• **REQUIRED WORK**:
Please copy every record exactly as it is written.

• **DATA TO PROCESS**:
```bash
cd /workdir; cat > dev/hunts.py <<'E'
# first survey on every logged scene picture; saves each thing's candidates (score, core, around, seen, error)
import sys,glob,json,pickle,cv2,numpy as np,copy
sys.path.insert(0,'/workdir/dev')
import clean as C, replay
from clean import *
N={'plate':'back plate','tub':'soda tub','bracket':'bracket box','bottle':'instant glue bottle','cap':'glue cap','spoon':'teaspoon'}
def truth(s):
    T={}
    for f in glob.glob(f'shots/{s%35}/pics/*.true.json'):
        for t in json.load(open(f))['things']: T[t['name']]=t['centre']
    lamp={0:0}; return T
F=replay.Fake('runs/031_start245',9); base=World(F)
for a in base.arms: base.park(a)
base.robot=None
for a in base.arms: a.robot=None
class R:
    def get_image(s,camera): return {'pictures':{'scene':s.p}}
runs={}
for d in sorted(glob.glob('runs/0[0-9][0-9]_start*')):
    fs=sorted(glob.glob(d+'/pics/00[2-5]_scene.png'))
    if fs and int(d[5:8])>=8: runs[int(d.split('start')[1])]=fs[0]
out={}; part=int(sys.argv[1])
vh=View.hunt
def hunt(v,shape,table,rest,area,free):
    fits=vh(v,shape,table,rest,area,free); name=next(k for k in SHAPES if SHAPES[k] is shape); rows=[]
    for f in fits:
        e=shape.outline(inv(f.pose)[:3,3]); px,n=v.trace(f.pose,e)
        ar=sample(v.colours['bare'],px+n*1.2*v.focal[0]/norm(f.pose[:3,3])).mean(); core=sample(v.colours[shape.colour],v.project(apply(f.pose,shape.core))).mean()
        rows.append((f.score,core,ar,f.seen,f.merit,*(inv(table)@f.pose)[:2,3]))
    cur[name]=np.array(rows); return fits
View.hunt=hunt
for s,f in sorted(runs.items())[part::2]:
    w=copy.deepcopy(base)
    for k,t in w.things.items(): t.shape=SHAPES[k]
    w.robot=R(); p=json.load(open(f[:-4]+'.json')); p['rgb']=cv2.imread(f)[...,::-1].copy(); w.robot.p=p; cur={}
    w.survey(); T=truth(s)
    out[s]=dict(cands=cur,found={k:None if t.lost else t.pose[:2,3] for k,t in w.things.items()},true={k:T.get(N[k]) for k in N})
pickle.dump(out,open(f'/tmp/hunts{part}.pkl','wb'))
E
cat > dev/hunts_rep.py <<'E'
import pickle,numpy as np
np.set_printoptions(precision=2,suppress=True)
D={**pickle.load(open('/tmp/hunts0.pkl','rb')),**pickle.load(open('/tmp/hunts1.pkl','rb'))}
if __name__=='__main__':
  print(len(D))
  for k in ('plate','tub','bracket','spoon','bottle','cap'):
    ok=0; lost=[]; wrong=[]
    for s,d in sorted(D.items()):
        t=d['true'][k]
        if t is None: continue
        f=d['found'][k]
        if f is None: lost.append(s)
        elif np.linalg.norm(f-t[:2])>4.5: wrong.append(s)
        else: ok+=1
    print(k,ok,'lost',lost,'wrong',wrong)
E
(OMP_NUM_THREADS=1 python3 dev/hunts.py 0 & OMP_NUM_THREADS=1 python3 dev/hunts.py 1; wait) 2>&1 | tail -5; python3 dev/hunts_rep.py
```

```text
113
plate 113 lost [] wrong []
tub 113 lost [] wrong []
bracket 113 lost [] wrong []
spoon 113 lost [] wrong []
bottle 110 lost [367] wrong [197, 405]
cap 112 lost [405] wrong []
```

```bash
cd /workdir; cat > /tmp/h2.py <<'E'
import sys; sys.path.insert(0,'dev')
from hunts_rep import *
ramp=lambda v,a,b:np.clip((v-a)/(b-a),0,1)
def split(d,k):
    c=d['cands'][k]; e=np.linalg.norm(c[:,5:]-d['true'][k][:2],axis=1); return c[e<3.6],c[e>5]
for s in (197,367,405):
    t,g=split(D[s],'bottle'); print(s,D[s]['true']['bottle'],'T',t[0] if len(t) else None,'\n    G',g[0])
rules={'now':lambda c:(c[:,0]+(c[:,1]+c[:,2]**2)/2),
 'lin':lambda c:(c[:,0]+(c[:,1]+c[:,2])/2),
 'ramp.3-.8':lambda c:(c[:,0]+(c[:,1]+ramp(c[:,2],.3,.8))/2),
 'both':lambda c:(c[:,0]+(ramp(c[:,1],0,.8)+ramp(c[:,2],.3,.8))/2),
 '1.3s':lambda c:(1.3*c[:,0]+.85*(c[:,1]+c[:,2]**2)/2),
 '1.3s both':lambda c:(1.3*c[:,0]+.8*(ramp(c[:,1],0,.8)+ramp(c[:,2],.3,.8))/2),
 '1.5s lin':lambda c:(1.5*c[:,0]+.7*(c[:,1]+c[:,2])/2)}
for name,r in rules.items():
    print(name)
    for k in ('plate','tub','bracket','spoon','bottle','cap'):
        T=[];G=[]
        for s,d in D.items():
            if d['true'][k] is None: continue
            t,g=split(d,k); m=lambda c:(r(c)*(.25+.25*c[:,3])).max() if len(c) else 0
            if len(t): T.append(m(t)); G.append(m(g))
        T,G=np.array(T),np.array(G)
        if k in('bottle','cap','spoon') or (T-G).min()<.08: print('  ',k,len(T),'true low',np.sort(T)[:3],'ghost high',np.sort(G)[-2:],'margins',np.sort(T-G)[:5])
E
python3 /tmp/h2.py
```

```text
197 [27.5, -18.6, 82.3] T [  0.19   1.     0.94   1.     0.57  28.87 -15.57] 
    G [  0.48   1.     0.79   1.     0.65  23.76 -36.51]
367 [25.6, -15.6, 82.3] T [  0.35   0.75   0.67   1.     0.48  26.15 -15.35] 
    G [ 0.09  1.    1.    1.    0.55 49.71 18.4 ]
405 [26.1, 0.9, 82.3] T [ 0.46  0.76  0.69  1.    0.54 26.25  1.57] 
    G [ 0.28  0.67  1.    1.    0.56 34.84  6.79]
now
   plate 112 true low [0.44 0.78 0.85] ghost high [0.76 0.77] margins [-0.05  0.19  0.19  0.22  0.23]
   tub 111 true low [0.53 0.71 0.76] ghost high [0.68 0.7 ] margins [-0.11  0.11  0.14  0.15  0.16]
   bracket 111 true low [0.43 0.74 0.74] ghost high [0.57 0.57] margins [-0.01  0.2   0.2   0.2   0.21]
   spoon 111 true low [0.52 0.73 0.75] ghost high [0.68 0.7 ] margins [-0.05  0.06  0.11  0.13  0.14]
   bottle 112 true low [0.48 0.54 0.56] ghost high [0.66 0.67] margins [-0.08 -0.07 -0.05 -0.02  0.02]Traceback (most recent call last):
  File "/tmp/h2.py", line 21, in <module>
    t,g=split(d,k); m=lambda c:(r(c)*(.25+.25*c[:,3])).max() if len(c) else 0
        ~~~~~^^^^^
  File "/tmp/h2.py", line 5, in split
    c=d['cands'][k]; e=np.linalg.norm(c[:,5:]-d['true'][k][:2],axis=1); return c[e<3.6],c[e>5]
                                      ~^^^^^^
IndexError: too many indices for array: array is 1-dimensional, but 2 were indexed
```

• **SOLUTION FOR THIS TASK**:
```bash
cd /workdir; cat > dev/hunts.py <<'E'
# first survey on every logged scene picture; saves each thing's candidates (score, core, around, seen, error)
import sys,glob,json,pickle,cv2,numpy as np,copy
sys.path.insert(0,'/workdir/dev')
import clean as C, replay
from clean import *
N={'plate':'back plate','tub':'soda tub','bracket':'bracket box','bottle':'instant glue bottle','cap':'glue cap','spoon':'teaspoon'}
def truth(s):
    T={}
    for f in glob.glob(f'shots/{s%35}/pics/*.true.json'):
        for t in json.load(open(f))['things']: T[t['name']]=t['centre']
    lamp={0:0}; return T
F=replay.Fake('runs/031_start245',9); base=World(F)
for a in base.arms: base.park(a)
base.robot=None
for a in base.arms: a.robot=None
class R:
    def get_image(s,camera): return {'pictures':{'scene':s.p}}
runs={}
for d in sorted(glob.glob('runs/0[0-9][0-9]_start*')):
    fs=sorted(glob.glob(d+'/pics/00[2-5]_scene.png'))
    if fs and int(d[5:8])>=8: runs[int(d.split('start')[1])]=fs[0]
out={}; part=int(sys.argv[1])
vh=View.hunt
def hunt(v,shape,table,rest,area,free):
    fits=vh(v,shape,table,rest,area,free); name=next(k for k in SHAPES if SHAPES[k] is shape); rows=[]
    for f in fits:
        e=shape.outline(inv(f.pose)[:3,3]); px,n=v.trace(f.pose,e)
        ar=sample(v.colours['bare'],px+n*1.2*v.focal[0]/norm(f.pose[:3,3])).mean(); core=sample(v.colours[shape.colour],v.project(apply(f.pose,shape.core))).mean()
        rows.append((f.score,core,ar,f.seen,f.merit,*(inv(table)@f.pose)[:2,3]))
    cur[name]=np.array(rows); return fits
View.hunt=hunt
for s,f in sorted(runs.items())[part::2]:
    w=copy.deepcopy(base)
    for k,t in w.things.items(): t.shape=SHAPES[k]
    w.robot=R(); p=json.load(open(f[:-4]+'.json')); p['rgb']=cv2.imread(f)[...,::-1].copy(); w.robot.p=p; cur={}
    w.survey(); T=truth(s)
    out[s]=dict(cands=cur,found={k:None if t.lost else t.pose[:2,3] for k,t in w.things.items()},true={k:T.get(N[k]) for k in N})
pickle.dump(out,open(f'/tmp/hunts{part}.pkl','wb'))
E
cat > dev/hunts_rep.py <<'E'
import pickle,numpy as np
np.set_printoptions(precision=2,suppress=True)
D={**pickle.load(open('/tmp/hunts0.pkl','rb')),**pickle.load(open('/tmp/hunts1.pkl','rb'))}
if __name__=='__main__':
  print(len(D))
  for k in ('plate','tub','bracket','spoon','bottle','cap'):
    ok=0; lost=[]; wrong=[]
    for s,d in sorted(D.items()):
        t=d['true'][k]
        if t is None: continue
        f=d['found'][k]
        if f is None: lost.append(s)
        elif np.linalg.norm(f-t[:2])>4.5: wrong.append(s)
        else: ok+=1
    print(k,ok,'lost',lost,'wrong',wrong)
E
(OMP_NUM_THREADS=1 python3 dev/hunts.py 0 & OMP_NUM_THREADS=1 python3 dev/hunts.py 1; wait) 2>&1 | tail -5; python3 dev/hunts_rep.py
```

```text
113
plate 113 lost [] wrong []
tub 113 lost [] wrong []
bracket 113 lost [] wrong []
spoon 113 lost [] wrong []
bottle 110 lost [367] wrong [197, 405]
cap 112 lost [405] wrong []
```

```bash
cd /workdir; cat > /tmp/h2.py <<'E'
import sys; sys.path.insert(0,'dev')
from hunts_rep import *
ramp=lambda v,a,b:np.clip((v-a)/(b-a),0,1)
def split(d,k):
    c=d['cands'][k]; e=np.linalg.norm(c[:,5:]-d['true'][k][:2],axis=1); return c[e<3.6],c[e>5]
for s in (197,367,405):
    t,g=split(D[s],'bottle'); print(s,D[s]['true']['bottle'],'T',t[0] if len(t) else None,'\n    G',g[0])
rules={'now':lambda c:(c[:,0]+(c[:,1]+c[:,2]**2)/2),
 'lin':lambda c:(c[:,0]+(c[:,1]+c[:,2])/2),
 'ramp.3-.8':lambda c:(c[:,0]+(c[:,1]+ramp(c[:,2],.3,.8))/2),
 'both':lambda c:(c[:,0]+(ramp(c[:,1],0,.8)+ramp(c[:,2],.3,.8))/2),
 '1.3s':lambda c:(1.3*c[:,0]+.85*(c[:,1]+c[:,2]**2)/2),
 '1.3s both':lambda c:(1.3*c[:,0]+.8*(ramp(c[:,1],0,.8)+ramp(c[:,2],.3,.8))/2),
 '1.5s lin':lambda c:(1.5*c[:,0]+.7*(c[:,1]+c[:,2])/2)}
for name,r in rules.items():
    print(name)
    for k in ('plate','tub','bracket','spoon','bottle','cap'):
        T=[];G=[]
        for s,d in D.items():
            if d['true'][k] is None: continue
            t,g=split(d,k); m=lambda c:(r(c)*(.25+.25*c[:,3])).max() if len(c) else 0
            if len(t): T.append(m(t)); G.append(m(g))
        T,G=np.array(T),np.array(G)
        if k in('bottle','cap','spoon') or (T-G).min()<.08: print('  ',k,len(T),'true low',np.sort(T)[:3],'ghost high',np.sort(G)[-2:],'margins',np.sort(T-G)[:5])
E
python3 /tmp/h2.py
```

```text
197 [27.5, -18.6, 82.3] T [  0.19   1.     0.94   1.     0.57  28.87 -15.57] 
    G [  0.48   1.     0.79   1.     0.65  23.76 -36.51]
367 [25.6, -15.6, 82.3] T [  0.35   0.75   0.67   1.     0.48  26.15 -15.35] 
    G [ 0.09  1.    1.    1.    0.55 49.71 18.4 ]
405 [26.1, 0.9, 82.3] T [ 0.46  0.76  0.69  1.    0.54 26.25  1.57] 
    G [ 0.28  0.67  1.    1.    0.56 34.84  6.79]
now
   plate 112 true low [0.44 0.78 0.85] ghost high [0.76 0.77] margins [-0.05  0.19  0.19  0.22  0.23]
   tub 111 true low [0.53 0.71 0.76] ghost high [0.68 0.7 ] margins [-0.11  0.11  0.14  0.15  0.16]
   bracket 111 true low [0.43 0.74 0.74] ghost high [0.57 0.57] margins [-0.01  0.2   0.2   0.2   0.21]
   spoon 111 true low [0.52 0.73 0.75] ghost high [0.68 0.7 ] margins [-0.05  0.06  0.11  0.13  0.14]
   bottle 112 true low [0.48 0.54 0.56] ghost high [0.66 0.67] margins [-0.08 -0.07 -0.05 -0.02  0.02]Traceback (most recent call last):
  File "/tmp/h2.py", line 21, in <module>
    t,g=split(d,k); m=lambda c:(r(c)*(.25+.25*c[:,3])).max() if len(c) else 0
        ~~~~~^^^^^
  File "/tmp/h2.py", line 5, in split
    c=d['cands'][k]; e=np.linalg.norm(c[:,5:]-d['true'][k][:2],axis=1); return c[e<3.6],c[e>5]
                                      ~^^^^^^
IndexError: too many indices for array: array is 1-dimensional, but 2 were indexed
```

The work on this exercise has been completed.